The capability footprint differs most on vision: Qwen3.5-4B, multimodal input: Qwen3.5-4B, function calling: Kimi K2.5, and structured outputs: Kimi K2.5. Both models share the core language-model surface, so the practical split is not just feature count. Use those differences to decide whether the page is about raw model quality, agentic coding support, multimodal ingestion, or predictable structured API behavior.

Pricing coverage is uneven: Kimi K2.5 has $0.44/1M input tokens and Qwen3.5-4B has no token price sourced yet.
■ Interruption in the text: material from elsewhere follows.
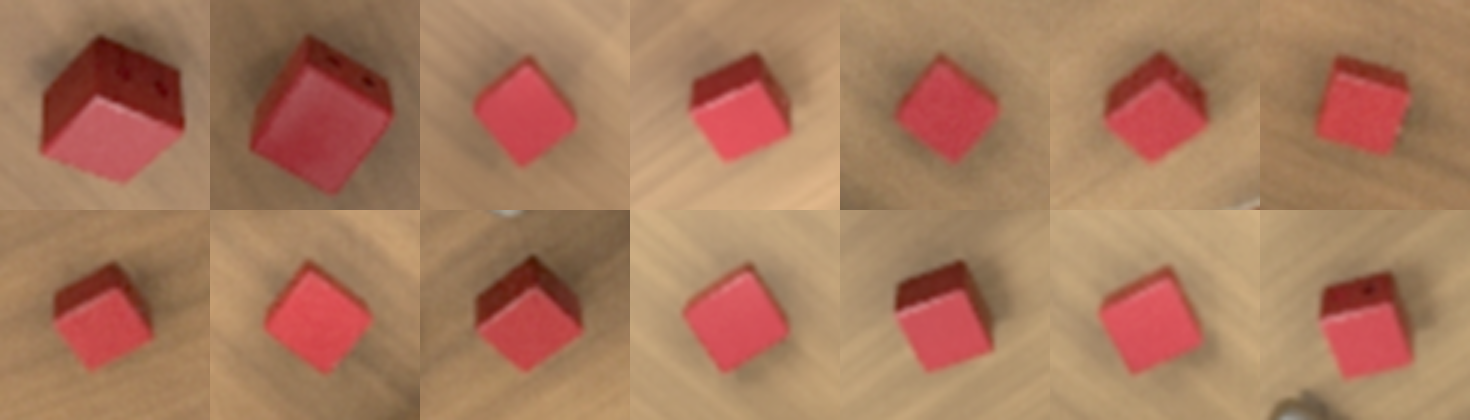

Provider availability is 10 tracked routes versus 0. Treat unknown pricing as an integration gap, then verify the route you will actually call before estimating production spend.

Choose Kimi K2.5 when coding workflow support and broader provider choice are central to the workload. Choose Qwen3.5-4B when long-context analysis and larger context windows are more important. For production, rerun your own prompts through the exact provider, region, and tool stack you plan to ship. This keeps the decision grounded in measurable tradeoffs instead of brand-level assumptions. It also helps separate model capability from provider packaging, which can change cost and latency. For teams standardizing a stack, that distinction is often the difference between a benchmark win and a reliable deployment.

FAQ

Which has a larger context window, Kimi K2.5 or Qwen3.5-4B?

Qwen3.5-4B supports 262k tokens, while Kimi K2.5 supports 256k tokens. That gap matters most for long documents, large codebases, retrieval-heavy agents, and conversations where earlier context must remain visible. Use this as a quick comparison signal, then confirm the provider-specific limits before committing to production.

Is Kimi K2.5 or Qwen3.5-4B open source?

Kimi K2.5 is listed under MIT. Qwen3.5-4B is listed under Apache 2.0. License labels affect whether you can self-host, redistribute weights, or rely only on hosted APIs, so confirm the upstream license before deployment.

Which is better for vision, Kimi K2.5 or Qwen3.5-4B?

Qwen3.5-4B has the clearer documented vision signal in this comparison. If vision is mission-critical, validate it against the provider endpoint because model-level support and API-level exposure can differ. Use this as a quick comparison signal, then confirm the provider-specific limits before committing to production.

Which is better for multimodal input, Kimi K2.5 or Qwen3.5-4B?

Qwen3.5-4B has the clearer documented multimodal input signal in this comparison. If multimodal input is mission-critical, validate it against the provider endpoint because model-level support and API-level exposure can differ.

Which is better for function calling, Kimi K2.5 or Qwen3.5-4B?

Kimi K2.5 has the clearer documented function calling signal in this comparison. If function calling is mission-critical, validate it against the provider endpoint because model-level support and API-level exposure can differ.

Where can I run Kimi K2.5 and Qwen3.5-4B?

Kimi K2.5 is available on Fireworks AI, OpenRouter, Together AI, Fireworks AI, and NVIDIA NIM. Qwen3.5-4B is available on the tracked providers still being sourced. Provider coverage can affect latency, region availability, compliance posture, and fallback options.

Continue comparing

Last reviewed: 2026-05-22. Data sourced from public model cards and provider documentation.